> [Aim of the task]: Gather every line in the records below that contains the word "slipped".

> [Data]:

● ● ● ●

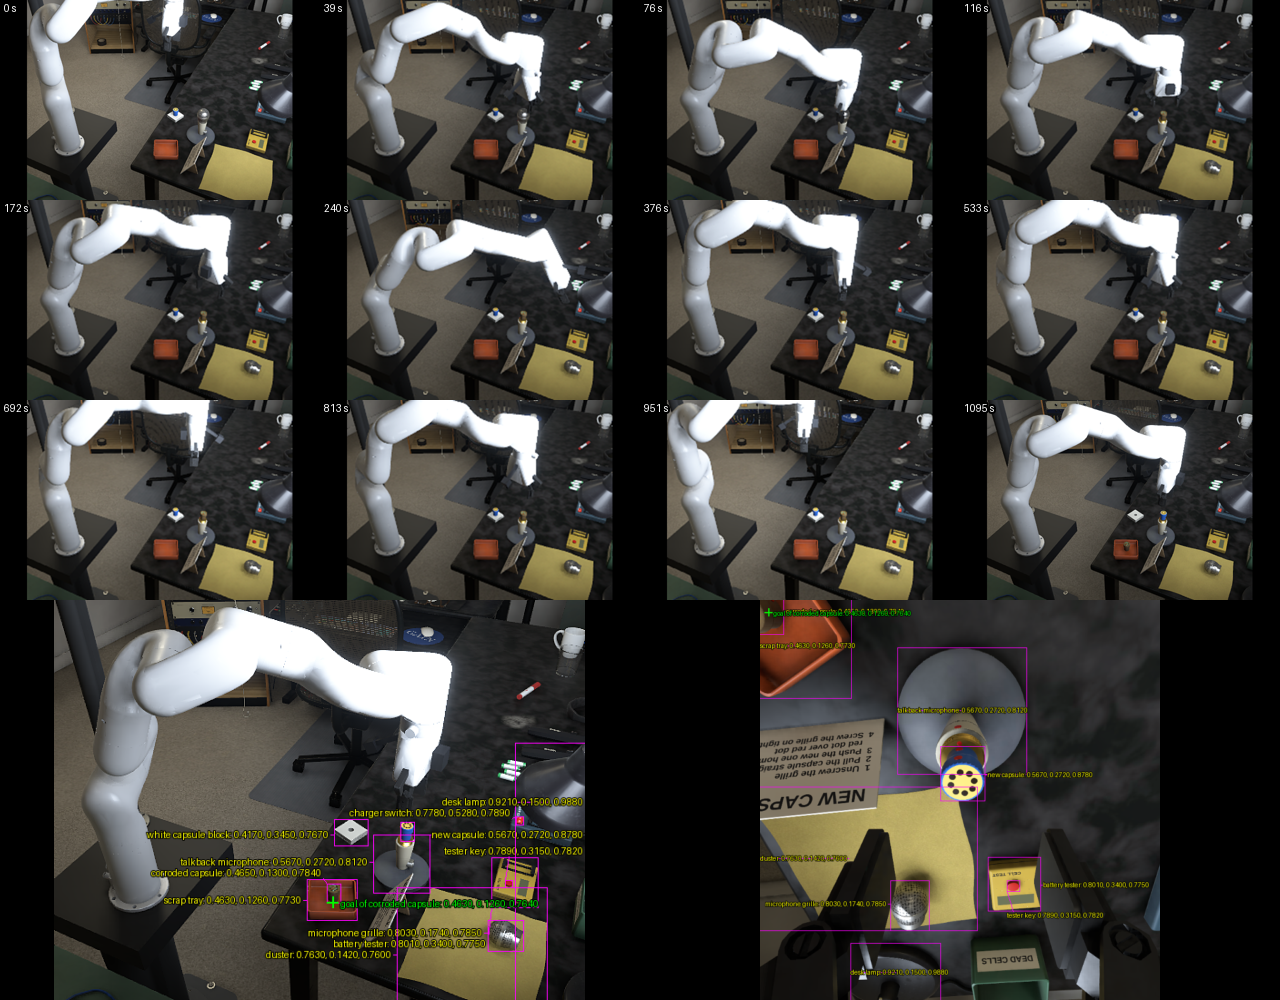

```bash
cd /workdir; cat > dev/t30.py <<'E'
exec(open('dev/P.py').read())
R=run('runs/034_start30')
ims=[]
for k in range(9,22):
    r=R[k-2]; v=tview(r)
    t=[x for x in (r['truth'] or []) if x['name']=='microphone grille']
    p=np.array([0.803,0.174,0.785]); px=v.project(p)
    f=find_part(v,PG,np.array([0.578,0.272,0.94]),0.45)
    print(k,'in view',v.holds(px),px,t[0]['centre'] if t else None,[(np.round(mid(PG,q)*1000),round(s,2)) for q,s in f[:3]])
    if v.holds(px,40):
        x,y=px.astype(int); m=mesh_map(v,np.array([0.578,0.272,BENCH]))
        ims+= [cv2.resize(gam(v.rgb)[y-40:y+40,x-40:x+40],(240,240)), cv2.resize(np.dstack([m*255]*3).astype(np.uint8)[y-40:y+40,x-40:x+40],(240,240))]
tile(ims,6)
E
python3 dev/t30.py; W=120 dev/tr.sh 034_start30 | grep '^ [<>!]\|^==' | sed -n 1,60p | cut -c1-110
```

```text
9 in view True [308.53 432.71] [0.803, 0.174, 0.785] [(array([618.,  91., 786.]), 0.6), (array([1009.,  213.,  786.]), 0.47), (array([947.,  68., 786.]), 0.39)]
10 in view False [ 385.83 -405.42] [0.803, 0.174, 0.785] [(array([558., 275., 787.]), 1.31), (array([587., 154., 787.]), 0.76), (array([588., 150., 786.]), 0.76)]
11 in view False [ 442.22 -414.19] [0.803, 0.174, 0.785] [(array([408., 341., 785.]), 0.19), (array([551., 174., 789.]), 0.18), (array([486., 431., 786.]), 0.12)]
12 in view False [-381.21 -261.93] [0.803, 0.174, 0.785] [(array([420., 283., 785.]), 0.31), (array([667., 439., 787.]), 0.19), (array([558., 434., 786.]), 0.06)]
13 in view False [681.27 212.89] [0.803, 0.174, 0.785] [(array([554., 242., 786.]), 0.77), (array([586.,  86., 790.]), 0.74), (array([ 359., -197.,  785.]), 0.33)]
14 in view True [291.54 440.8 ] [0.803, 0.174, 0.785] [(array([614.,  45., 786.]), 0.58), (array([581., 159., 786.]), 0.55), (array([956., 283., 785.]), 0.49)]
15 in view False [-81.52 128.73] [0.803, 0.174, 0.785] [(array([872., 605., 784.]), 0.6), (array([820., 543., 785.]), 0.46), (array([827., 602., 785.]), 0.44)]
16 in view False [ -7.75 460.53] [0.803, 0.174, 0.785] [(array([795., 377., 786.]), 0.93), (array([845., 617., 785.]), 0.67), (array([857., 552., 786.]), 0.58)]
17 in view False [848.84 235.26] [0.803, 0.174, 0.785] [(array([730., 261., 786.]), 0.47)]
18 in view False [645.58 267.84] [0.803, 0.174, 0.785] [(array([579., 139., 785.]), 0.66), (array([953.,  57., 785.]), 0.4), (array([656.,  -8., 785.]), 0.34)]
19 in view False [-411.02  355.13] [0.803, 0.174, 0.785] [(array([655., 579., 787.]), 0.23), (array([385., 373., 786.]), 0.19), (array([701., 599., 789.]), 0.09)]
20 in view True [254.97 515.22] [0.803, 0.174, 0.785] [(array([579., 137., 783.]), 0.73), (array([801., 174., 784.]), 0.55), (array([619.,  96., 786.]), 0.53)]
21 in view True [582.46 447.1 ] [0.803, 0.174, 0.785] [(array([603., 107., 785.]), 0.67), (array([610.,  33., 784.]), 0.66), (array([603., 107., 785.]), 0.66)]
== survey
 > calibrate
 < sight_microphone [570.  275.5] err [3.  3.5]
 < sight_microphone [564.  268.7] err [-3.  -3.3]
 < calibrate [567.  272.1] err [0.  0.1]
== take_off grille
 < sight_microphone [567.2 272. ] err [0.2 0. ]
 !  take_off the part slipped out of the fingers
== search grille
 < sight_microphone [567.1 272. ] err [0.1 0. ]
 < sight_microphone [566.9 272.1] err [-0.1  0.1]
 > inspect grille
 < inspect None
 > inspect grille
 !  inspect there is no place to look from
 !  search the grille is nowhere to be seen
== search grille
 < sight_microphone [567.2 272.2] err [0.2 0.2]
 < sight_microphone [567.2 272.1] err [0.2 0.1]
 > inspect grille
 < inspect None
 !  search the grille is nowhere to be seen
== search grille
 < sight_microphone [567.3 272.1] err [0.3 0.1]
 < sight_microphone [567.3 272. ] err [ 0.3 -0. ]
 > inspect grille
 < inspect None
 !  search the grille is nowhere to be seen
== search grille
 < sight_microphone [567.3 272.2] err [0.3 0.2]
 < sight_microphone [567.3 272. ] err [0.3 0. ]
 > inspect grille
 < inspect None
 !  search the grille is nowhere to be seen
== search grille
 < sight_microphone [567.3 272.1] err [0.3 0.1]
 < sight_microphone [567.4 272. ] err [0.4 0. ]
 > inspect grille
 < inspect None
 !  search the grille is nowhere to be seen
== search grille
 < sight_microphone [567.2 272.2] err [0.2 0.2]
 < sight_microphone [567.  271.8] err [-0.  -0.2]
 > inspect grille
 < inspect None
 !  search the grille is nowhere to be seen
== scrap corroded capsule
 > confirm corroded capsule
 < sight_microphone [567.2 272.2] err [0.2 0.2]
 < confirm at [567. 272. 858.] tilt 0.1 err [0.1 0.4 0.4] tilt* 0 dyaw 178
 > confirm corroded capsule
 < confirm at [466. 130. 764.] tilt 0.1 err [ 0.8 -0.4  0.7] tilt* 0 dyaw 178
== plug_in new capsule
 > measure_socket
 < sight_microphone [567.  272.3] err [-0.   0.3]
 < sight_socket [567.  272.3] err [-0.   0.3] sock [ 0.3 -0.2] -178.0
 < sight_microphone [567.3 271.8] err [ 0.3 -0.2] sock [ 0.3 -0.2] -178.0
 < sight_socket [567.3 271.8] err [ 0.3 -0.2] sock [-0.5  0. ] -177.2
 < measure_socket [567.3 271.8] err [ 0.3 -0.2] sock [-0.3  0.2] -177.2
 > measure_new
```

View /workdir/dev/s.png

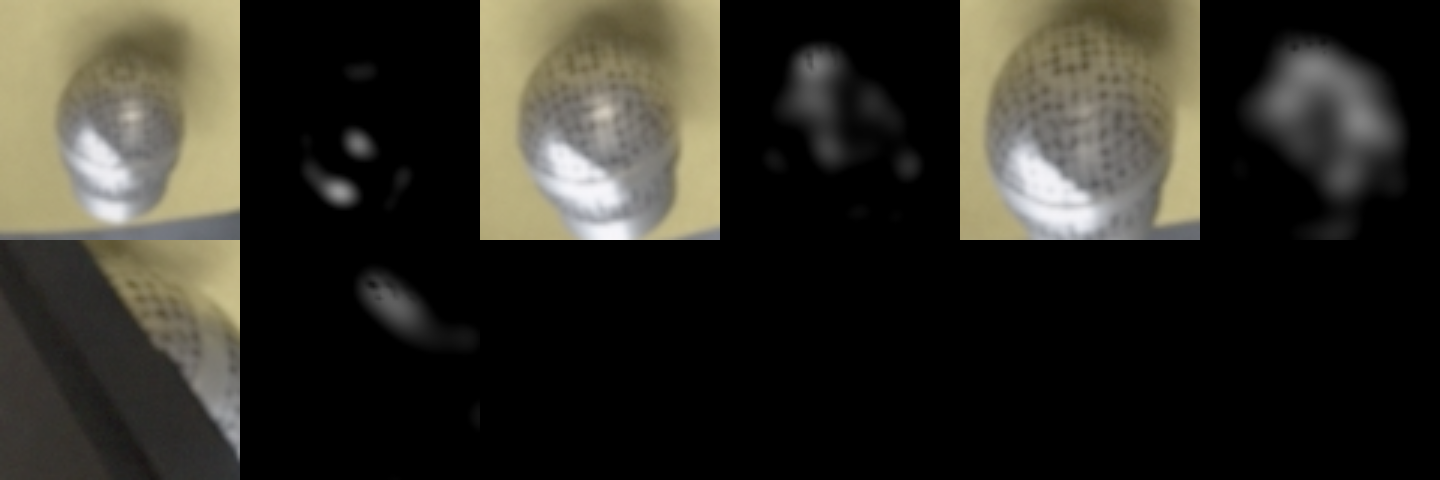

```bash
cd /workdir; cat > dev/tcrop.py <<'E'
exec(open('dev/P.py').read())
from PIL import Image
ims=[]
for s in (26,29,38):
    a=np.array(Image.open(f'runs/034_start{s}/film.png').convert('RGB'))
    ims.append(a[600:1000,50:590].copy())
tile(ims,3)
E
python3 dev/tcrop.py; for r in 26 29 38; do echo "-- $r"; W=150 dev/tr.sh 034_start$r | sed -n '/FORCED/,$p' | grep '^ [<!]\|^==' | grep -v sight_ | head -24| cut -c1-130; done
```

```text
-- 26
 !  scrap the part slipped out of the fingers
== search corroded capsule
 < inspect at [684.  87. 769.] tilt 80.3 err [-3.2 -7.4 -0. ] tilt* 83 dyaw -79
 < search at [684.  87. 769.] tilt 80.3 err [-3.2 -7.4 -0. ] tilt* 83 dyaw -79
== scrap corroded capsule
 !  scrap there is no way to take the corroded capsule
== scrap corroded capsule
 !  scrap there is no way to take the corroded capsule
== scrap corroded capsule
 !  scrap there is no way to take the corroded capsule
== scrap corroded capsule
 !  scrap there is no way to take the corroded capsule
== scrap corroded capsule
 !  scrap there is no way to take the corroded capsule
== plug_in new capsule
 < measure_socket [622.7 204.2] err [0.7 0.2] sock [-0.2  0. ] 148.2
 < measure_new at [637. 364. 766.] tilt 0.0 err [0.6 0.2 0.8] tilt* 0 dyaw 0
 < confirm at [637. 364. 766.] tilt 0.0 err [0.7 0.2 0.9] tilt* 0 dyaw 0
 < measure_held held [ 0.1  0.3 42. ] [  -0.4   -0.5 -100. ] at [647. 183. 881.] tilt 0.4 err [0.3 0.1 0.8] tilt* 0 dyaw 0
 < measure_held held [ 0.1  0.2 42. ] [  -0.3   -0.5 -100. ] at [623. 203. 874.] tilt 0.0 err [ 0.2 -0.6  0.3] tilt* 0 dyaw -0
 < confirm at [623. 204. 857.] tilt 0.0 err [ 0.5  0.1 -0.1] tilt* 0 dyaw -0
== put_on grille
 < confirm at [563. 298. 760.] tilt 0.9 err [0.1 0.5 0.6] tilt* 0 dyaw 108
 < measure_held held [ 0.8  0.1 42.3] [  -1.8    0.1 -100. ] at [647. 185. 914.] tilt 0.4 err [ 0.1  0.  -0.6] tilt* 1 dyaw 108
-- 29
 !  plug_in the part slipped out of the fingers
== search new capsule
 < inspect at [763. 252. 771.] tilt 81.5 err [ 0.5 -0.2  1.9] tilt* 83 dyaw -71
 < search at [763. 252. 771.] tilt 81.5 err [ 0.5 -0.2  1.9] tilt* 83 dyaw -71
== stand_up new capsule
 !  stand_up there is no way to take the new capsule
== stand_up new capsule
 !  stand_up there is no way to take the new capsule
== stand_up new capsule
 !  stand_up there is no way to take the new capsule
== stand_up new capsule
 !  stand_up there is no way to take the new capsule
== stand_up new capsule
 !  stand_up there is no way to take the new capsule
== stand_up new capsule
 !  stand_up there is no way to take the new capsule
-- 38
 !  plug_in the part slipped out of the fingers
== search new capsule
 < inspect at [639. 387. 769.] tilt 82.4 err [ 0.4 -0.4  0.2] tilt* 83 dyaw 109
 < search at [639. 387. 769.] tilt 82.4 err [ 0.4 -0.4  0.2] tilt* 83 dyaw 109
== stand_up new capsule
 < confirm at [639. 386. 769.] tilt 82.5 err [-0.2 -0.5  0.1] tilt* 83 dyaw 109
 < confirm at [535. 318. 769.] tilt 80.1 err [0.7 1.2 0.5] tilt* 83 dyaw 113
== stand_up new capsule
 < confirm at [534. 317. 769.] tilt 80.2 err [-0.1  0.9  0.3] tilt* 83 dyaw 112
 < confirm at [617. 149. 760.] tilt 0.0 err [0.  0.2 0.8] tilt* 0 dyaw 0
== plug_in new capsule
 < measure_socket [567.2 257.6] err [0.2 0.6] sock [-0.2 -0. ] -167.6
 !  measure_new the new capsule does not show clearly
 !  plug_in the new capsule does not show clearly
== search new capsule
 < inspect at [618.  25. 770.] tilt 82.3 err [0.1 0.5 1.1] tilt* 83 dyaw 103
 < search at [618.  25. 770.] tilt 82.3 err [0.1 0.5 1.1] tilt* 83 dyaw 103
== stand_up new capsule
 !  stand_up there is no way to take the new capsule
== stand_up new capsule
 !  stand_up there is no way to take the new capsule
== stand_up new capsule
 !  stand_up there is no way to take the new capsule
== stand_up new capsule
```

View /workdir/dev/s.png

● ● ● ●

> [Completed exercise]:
 !  take_off the part slipped out of the fingers
 !  scrap the part slipped out of the fingers
 !  plug_in the part slipped out of the fingers
 !  plug_in the part slipped out of the fingers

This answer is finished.